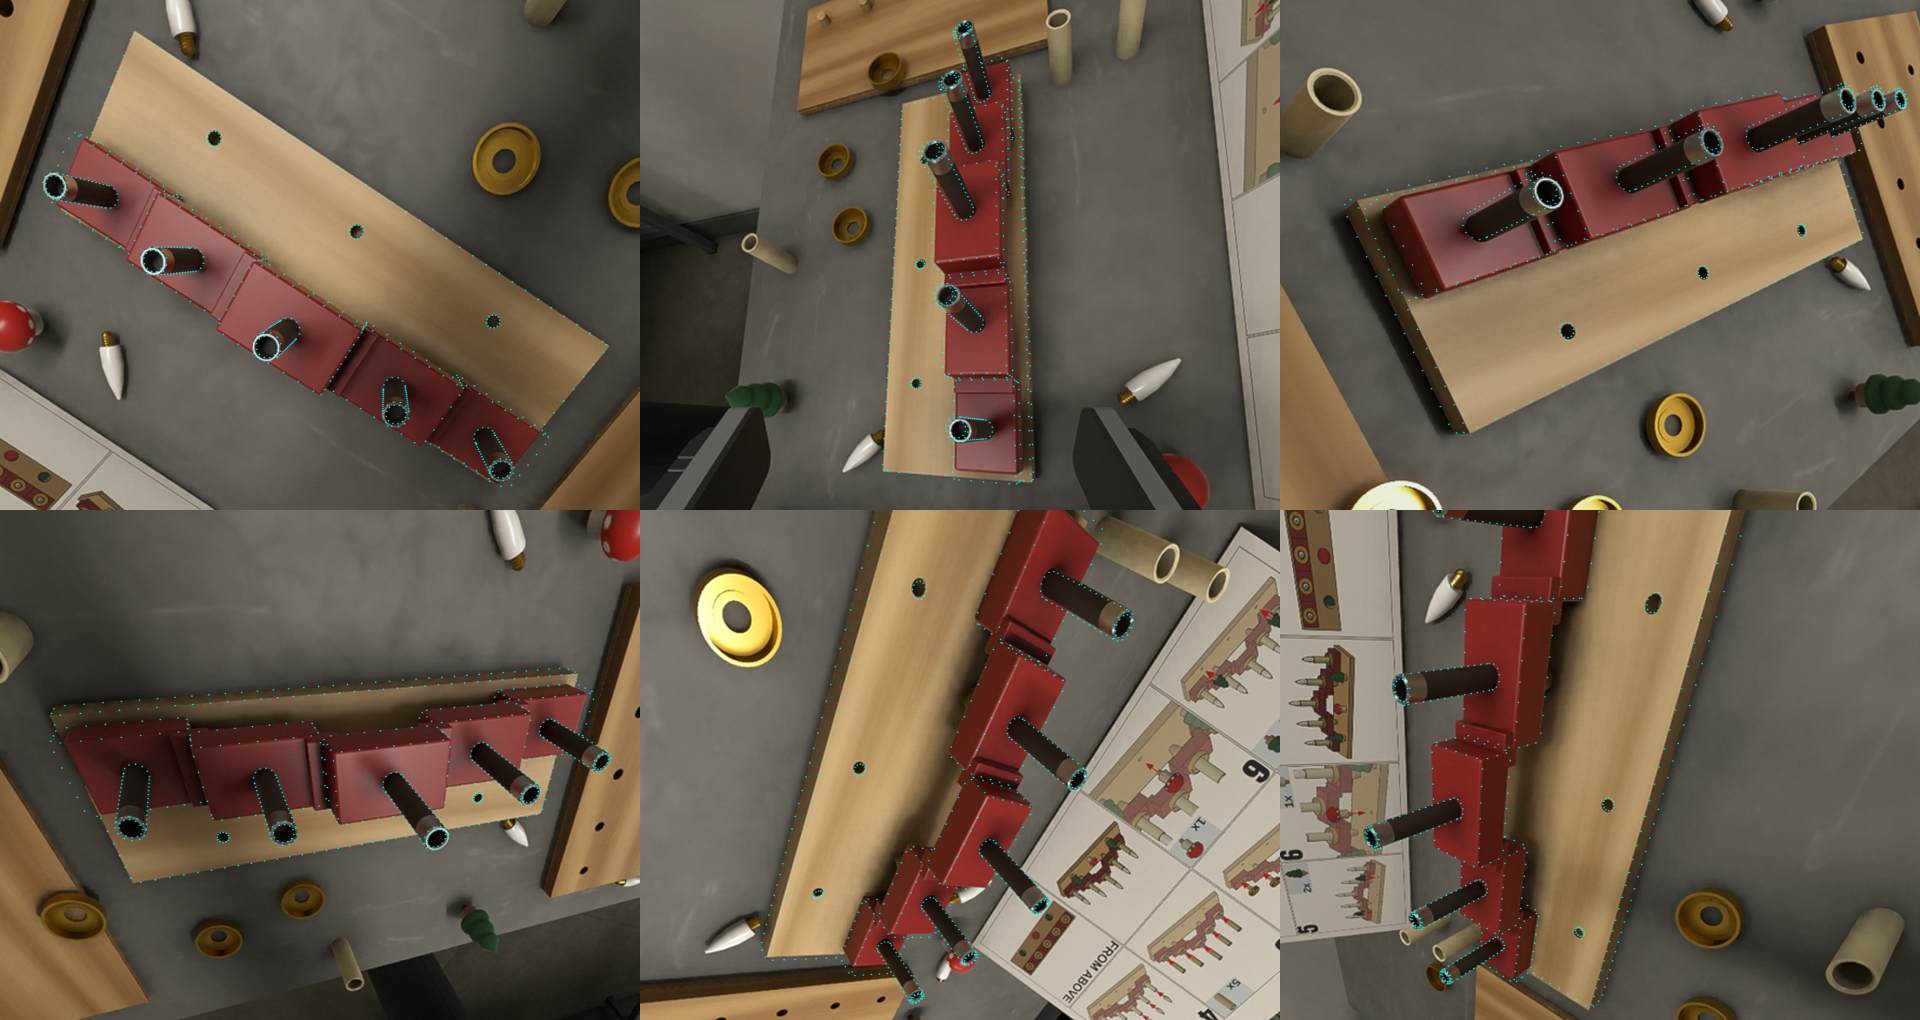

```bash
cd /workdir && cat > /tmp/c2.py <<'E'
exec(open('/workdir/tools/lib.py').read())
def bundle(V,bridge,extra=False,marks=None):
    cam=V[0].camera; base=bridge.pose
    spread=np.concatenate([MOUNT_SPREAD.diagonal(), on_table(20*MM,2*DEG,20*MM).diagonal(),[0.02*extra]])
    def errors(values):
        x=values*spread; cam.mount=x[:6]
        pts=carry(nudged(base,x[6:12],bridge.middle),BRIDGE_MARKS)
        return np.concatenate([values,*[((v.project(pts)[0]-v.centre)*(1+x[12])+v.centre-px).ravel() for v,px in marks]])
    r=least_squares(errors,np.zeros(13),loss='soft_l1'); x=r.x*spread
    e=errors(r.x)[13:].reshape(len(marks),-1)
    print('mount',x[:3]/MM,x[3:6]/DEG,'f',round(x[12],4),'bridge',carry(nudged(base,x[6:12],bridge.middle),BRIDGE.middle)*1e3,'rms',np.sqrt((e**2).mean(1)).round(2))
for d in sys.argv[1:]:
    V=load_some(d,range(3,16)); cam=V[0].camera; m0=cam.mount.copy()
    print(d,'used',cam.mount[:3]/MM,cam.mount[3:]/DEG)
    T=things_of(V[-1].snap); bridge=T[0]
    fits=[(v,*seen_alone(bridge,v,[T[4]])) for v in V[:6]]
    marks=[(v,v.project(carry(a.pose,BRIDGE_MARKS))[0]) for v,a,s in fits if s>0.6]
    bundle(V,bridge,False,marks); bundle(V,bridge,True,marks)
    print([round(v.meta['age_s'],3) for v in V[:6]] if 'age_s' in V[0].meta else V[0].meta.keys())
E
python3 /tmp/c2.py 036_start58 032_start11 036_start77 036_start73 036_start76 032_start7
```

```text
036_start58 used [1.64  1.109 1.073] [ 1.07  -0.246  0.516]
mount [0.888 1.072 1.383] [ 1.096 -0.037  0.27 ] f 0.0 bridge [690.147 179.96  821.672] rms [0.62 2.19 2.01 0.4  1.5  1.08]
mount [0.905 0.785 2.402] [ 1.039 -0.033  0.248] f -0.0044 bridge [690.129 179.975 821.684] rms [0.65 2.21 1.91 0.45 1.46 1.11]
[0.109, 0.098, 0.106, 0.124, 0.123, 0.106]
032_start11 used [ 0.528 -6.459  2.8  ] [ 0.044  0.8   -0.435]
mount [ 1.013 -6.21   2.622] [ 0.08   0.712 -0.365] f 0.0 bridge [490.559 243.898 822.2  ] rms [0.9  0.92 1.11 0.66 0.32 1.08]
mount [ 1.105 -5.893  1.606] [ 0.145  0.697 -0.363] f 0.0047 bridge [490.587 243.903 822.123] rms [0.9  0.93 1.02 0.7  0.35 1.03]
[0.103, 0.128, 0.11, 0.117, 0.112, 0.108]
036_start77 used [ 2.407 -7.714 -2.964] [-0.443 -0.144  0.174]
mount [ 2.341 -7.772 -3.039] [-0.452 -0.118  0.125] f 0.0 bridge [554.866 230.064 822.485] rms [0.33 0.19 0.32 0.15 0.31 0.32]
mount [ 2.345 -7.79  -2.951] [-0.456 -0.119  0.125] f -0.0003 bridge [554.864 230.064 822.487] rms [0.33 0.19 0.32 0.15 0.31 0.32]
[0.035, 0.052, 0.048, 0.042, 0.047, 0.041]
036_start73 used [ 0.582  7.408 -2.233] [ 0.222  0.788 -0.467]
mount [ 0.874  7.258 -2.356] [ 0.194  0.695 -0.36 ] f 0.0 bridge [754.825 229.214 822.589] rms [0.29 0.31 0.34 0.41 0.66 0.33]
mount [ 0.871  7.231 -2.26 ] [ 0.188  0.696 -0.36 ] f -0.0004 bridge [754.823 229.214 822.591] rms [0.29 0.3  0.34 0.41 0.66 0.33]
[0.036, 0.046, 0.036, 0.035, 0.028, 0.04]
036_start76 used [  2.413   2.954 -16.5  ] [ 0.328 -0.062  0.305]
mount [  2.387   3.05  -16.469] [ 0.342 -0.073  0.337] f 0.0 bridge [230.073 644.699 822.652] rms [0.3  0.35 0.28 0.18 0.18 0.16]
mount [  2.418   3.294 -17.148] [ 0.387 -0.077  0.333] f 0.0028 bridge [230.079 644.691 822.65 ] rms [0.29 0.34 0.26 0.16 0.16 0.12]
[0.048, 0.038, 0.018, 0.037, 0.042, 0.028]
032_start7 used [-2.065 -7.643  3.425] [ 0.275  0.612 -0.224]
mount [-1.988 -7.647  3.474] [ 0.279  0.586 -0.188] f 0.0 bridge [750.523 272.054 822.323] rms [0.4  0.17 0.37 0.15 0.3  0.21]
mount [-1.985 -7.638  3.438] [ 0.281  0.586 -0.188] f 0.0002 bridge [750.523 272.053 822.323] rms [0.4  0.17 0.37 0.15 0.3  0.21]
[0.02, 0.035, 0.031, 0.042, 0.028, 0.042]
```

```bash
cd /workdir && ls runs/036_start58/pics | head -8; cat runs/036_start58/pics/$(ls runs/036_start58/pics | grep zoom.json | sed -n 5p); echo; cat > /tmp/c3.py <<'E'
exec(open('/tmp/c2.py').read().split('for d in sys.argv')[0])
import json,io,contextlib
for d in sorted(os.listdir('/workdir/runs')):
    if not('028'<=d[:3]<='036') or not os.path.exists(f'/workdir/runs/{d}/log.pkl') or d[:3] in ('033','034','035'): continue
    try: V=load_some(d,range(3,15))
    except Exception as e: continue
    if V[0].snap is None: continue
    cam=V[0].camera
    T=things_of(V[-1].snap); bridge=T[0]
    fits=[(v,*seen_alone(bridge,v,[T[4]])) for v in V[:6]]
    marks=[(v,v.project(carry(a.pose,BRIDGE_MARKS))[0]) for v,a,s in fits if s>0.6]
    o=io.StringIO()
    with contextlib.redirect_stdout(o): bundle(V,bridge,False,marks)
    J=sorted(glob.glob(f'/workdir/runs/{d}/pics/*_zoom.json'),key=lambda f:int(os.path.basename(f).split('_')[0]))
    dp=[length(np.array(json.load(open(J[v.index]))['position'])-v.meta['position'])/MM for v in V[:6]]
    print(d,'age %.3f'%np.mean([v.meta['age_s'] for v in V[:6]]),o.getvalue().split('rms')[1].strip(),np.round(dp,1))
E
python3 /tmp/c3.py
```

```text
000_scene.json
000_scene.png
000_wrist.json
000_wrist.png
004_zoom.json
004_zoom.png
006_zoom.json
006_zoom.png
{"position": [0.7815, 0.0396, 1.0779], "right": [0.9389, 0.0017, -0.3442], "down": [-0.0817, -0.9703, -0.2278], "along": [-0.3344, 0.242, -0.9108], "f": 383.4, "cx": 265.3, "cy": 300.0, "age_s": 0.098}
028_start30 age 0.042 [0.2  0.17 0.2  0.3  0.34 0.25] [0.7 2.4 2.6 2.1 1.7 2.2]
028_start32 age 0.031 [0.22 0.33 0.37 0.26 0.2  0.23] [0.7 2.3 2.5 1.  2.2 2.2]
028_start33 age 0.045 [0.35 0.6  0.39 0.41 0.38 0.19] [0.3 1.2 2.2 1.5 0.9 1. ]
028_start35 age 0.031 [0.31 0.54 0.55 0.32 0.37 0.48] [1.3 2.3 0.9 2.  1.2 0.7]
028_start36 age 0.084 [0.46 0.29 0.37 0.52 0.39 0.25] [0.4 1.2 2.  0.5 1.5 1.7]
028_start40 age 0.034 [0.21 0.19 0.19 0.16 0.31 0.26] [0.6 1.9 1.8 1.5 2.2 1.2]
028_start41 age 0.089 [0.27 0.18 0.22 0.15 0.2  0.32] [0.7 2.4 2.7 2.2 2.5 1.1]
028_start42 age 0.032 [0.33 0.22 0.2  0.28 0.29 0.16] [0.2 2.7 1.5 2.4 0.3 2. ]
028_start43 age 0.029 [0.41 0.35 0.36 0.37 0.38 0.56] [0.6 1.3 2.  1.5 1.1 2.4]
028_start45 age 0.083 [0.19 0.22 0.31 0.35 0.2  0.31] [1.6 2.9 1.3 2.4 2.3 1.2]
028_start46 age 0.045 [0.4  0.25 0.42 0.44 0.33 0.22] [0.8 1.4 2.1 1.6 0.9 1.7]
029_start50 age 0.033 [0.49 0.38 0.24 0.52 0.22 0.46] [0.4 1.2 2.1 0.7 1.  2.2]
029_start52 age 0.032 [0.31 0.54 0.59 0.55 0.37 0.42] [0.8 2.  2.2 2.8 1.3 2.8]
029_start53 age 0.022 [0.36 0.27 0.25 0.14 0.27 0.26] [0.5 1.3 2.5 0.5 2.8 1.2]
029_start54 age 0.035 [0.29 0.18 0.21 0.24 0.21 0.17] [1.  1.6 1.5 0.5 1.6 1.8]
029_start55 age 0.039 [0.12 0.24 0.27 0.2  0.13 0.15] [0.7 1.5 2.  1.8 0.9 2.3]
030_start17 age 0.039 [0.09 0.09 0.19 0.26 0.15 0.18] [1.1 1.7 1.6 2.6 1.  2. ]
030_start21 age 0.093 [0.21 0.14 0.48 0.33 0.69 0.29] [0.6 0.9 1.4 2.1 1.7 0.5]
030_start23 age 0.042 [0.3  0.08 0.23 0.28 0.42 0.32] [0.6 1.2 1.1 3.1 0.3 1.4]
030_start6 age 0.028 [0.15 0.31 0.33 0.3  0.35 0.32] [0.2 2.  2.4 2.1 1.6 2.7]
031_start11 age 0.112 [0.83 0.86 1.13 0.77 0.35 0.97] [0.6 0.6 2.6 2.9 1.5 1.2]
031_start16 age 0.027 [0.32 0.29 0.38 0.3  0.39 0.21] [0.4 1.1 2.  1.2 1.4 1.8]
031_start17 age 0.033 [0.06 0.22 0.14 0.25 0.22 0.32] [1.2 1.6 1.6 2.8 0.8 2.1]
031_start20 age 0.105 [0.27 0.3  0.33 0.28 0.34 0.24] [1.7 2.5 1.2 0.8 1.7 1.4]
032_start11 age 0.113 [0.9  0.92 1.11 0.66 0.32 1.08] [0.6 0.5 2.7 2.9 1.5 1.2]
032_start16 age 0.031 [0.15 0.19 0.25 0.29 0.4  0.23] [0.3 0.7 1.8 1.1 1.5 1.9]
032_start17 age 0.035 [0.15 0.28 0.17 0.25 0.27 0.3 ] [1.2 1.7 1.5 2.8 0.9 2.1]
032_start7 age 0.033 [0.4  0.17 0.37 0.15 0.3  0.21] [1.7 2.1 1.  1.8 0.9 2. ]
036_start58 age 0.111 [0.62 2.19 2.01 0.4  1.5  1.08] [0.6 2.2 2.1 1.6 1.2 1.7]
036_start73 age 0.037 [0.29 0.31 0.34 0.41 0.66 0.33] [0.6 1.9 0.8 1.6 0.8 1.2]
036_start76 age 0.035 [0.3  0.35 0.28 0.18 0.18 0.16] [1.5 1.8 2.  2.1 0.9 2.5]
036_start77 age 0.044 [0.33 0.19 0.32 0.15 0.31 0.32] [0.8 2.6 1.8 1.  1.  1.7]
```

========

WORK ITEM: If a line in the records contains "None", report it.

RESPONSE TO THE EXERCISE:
def bundle(V,bridge,extra=False,marks=None):
    if V[0].snap is None: continue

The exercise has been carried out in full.